Con: Since you currently have two separate programs, you will have to rearrange your code to start two processes from the same python module.
Use fnctl (Linux)
For Linux/Unix systems, there is fcntl (with fcntl.flock()) available as a python module. This is based on lockfiles.
See also this discussion with some recommendations that I am repeating here:
Write the process ID of the locked process to the file for being able to recognize and fix possible deadlocks.
Put your lock files in a temporary location or a RAM file system.
Con: Not cross-platform, available on Linux/Unix systems only.
Use posix_ipc (Linux)
For Linux/Unix systems, there is python_ipc (with a Semaphore class) available as a python module.
Pro: Not file-system based, no issues with error recovery.
Con: Not cross-platform, available on Linux/Unix systems only.
Use msvcrt (Windows)
For Windows systems, there is msvcrt (with msvcrt.locking()) available as a python module.
See also this discussion.
Con: Not cross-platform, available on Windows systems only.
Use a third-party library
You might want to check out the following python libraries:
ilock
portalocker
filelock

If you are running with some synchronization problems, in my opinion there is no better way than using semaphores. The way you handle the clean up and the lock parts depends a lot of your problem. There are a lot of resources for this kind of issues. Python has already implemented some primitives
You can check this post for an example.
Also check Zookeeper, I never use it on python but its widely used in others languages.

Related

Python portable interprocess Semaphore/Event

I'm creating a website using Flask.

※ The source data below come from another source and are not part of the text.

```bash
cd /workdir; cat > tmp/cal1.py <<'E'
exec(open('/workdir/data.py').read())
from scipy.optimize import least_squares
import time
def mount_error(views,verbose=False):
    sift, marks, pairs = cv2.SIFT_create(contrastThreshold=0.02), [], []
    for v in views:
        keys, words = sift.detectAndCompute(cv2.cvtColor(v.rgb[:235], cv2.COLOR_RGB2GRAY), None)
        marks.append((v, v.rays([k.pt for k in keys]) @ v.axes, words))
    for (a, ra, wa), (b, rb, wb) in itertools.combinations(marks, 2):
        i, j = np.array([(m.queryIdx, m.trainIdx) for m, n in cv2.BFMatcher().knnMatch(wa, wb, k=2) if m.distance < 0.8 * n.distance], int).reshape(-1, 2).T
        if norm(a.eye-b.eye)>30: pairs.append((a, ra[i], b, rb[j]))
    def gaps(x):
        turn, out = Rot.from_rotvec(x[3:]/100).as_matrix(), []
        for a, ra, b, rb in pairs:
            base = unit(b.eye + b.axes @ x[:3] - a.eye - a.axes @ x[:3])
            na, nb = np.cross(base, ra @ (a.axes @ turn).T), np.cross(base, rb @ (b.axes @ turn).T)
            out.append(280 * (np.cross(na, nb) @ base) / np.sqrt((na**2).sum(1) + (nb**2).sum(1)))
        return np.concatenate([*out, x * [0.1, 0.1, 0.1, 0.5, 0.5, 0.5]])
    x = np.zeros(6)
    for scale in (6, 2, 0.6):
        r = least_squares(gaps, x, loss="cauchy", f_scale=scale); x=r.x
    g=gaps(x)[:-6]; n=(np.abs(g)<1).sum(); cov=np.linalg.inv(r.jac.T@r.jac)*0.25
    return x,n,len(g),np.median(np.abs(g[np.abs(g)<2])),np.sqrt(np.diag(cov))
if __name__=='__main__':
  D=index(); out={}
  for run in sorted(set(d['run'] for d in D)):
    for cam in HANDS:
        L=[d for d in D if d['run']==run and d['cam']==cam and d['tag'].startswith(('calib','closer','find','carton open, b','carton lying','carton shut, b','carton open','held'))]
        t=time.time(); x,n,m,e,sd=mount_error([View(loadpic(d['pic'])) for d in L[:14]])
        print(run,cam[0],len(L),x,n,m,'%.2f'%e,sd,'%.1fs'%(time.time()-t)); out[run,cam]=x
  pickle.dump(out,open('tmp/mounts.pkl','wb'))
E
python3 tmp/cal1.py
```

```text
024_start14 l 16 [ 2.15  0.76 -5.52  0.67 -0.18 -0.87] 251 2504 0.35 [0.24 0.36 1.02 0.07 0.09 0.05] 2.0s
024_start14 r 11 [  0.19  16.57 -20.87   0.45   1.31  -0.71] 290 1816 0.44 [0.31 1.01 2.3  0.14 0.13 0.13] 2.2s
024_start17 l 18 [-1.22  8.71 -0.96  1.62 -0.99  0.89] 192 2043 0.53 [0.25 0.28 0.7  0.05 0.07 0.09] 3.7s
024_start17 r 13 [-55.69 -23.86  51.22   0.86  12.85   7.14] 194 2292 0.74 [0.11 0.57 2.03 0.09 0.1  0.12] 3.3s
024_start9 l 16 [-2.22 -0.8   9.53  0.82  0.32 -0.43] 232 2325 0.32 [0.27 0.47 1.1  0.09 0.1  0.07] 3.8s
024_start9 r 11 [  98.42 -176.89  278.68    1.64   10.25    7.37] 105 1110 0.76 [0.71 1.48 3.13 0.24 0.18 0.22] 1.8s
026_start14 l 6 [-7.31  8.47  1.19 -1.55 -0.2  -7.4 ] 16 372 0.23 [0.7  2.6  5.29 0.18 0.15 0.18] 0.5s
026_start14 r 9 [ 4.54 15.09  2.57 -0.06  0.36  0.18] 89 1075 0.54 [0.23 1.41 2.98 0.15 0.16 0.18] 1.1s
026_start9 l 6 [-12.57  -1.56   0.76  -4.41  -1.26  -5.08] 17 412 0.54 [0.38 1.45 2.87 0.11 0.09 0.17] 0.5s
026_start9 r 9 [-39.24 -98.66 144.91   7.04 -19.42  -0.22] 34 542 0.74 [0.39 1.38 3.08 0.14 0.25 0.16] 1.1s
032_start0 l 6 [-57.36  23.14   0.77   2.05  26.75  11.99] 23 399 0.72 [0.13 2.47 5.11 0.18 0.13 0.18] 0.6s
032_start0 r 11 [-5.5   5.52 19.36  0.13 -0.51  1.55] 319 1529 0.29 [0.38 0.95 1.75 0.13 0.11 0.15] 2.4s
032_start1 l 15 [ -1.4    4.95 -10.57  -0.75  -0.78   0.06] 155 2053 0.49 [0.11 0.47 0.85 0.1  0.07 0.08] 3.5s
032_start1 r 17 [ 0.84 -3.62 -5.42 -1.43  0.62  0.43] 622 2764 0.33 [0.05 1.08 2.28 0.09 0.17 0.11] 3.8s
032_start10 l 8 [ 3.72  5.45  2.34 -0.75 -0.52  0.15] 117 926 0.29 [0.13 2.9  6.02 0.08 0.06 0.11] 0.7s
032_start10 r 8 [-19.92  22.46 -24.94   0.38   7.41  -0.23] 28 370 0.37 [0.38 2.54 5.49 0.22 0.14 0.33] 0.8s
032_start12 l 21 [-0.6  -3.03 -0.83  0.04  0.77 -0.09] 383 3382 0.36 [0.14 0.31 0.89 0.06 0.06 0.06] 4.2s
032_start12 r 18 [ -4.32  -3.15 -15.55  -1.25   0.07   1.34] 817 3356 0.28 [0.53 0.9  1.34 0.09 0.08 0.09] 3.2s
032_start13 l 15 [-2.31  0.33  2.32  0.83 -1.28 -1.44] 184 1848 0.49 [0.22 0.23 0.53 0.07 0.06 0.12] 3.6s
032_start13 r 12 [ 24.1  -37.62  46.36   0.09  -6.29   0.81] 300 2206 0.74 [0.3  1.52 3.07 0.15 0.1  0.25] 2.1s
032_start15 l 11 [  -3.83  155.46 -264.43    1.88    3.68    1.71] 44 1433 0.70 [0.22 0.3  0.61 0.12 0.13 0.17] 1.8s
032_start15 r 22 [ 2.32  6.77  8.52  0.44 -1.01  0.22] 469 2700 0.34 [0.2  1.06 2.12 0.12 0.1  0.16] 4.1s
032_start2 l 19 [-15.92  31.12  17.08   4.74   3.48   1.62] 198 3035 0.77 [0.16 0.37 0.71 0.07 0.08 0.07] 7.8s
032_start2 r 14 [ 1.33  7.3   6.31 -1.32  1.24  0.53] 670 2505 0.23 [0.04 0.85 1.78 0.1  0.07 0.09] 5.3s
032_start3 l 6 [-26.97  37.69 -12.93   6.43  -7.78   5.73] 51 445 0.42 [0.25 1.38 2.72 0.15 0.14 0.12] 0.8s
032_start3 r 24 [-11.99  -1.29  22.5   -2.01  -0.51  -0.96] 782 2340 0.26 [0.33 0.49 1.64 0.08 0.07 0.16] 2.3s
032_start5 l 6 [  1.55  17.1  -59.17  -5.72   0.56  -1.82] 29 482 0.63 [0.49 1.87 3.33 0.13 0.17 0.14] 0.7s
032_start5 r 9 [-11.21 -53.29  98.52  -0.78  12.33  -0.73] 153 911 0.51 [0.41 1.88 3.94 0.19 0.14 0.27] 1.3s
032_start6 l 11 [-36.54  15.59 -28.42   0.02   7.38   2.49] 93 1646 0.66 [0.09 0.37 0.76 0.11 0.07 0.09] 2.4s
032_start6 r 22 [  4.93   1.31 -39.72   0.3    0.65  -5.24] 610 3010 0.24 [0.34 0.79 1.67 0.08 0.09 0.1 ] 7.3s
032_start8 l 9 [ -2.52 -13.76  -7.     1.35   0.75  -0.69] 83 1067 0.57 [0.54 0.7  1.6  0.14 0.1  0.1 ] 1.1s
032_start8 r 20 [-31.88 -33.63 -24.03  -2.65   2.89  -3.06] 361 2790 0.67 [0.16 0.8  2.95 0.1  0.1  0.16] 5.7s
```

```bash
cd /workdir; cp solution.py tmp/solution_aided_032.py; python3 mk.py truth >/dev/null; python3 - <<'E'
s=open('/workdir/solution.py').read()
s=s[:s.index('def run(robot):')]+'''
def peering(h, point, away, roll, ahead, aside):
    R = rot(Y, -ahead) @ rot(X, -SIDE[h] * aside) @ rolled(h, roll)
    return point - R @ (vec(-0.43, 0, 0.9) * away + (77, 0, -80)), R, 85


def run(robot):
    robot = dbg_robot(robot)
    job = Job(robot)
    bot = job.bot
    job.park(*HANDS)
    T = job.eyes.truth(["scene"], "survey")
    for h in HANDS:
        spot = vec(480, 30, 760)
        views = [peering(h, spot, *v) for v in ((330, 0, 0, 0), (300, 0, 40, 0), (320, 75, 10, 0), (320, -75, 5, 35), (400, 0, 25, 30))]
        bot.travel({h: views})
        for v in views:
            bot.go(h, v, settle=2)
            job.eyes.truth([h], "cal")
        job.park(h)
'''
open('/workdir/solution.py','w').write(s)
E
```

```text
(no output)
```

My WSGI server, Gunicorn, spawns multiple processes.
I have some cross-process objects (notably files) that I want to constrain access to within these processes, and raise events when they are modified.
The choice is normally to use system-wide mutexes/semaphores and events.
However, I can't find a portable (Windows/Mac/Linux) solution for these on Python.
The multiprocessing module (see this question), as far as I can tell, only works for processes spawned by the multiprocessing module itself, which these are not.
There are POSIX semaphores also, but these only work on Linux.
Does anyone know of a more general solution?
I have been researching this for a while, and the closest I could find is the python file-locking library fasteners:
It works quite well in all platforms. The problem it only implements system mutex, but not semaphore like counting. I have implementing my own counting in a locked file with an integer counter and active waiting, but this is still fragile and will leave the system in bad state if one of the process crashes and doesn't update the count properly.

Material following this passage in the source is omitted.